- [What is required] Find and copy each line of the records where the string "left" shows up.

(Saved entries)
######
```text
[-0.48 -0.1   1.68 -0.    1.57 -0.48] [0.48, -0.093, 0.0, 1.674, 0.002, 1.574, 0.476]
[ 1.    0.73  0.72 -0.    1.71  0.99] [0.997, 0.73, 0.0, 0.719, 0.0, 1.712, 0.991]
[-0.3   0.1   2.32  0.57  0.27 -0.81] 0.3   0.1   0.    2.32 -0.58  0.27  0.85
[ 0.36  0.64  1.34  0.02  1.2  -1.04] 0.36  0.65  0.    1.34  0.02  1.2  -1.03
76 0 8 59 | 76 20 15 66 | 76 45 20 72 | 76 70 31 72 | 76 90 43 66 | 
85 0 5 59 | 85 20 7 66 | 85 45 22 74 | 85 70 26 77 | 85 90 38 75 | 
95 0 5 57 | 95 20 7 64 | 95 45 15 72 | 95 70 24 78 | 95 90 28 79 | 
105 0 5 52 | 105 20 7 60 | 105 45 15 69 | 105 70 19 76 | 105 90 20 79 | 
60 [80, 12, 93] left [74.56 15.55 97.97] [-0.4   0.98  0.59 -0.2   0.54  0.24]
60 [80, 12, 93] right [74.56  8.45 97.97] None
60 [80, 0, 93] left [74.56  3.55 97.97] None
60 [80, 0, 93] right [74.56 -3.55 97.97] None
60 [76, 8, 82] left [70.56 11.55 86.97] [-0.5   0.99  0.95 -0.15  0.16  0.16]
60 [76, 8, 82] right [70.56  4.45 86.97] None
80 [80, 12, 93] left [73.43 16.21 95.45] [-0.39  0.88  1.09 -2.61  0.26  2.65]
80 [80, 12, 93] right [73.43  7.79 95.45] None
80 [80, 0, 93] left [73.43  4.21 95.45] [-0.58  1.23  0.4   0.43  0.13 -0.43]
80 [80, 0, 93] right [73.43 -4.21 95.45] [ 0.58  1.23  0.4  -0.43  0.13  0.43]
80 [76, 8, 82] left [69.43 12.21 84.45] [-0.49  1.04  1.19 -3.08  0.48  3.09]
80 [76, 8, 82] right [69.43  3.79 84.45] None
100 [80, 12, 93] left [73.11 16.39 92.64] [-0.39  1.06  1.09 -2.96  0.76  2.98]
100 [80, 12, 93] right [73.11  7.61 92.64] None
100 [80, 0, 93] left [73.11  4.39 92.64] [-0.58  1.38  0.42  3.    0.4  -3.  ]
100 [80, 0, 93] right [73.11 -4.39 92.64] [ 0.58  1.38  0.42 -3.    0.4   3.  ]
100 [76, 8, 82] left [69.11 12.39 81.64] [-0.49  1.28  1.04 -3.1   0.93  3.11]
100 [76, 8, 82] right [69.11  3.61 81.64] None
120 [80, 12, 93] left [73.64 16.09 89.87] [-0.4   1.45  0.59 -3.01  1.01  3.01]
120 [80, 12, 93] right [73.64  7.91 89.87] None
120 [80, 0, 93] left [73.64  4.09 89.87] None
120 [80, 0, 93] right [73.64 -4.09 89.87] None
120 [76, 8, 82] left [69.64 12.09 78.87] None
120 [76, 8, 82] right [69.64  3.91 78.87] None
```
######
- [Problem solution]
60 [80, 12, 93] left [74.56 15.55 97.97] [-0.4   0.98  0.59 -0.2   0.54  0.24]
60 [80, 0, 93] left [74.56  3.55 97.97] None
60 [76, 8, 82] left [70.56 11.55 86.97] [-0.5   0.99  0.95 -0.15  0.16  0.16]
80 [80, 12, 93] left [73.43 16.21 95.45] [-0.39  0.88  1.09 -2.61  0.26  2.65]
80 [80, 0, 93] left [73.43  4.21 95.45] [-0.58  1.23  0.4   0.43  0.13 -0.43]
80 [76, 8, 82] left [69.43 12.21 84.45] [-0.49  1.04  1.19 -3.08  0.48  3.09]
100 [80, 12, 93] left [73.11 16.39 92.64] [-0.39  1.06  1.09 -2.96  0.76  2.98]
100 [80, 0, 93] left [73.11  4.39 92.64] [-0.58  1.38  0.42  3.    0.4  -3.  ]
100 [76, 8, 82] left [69.11 12.39 81.64] [-0.49  1.28  1.04 -3.1   0.93  3.11]
120 [80, 12, 93] left [73.64 16.09 89.87] [-0.4   1.45  0.59 -3.01  1.01  3.01]
120 [80, 0, 93] left [73.64  4.09 89.87] None
120 [76, 8, 82] left [69.64 12.09 78.87] None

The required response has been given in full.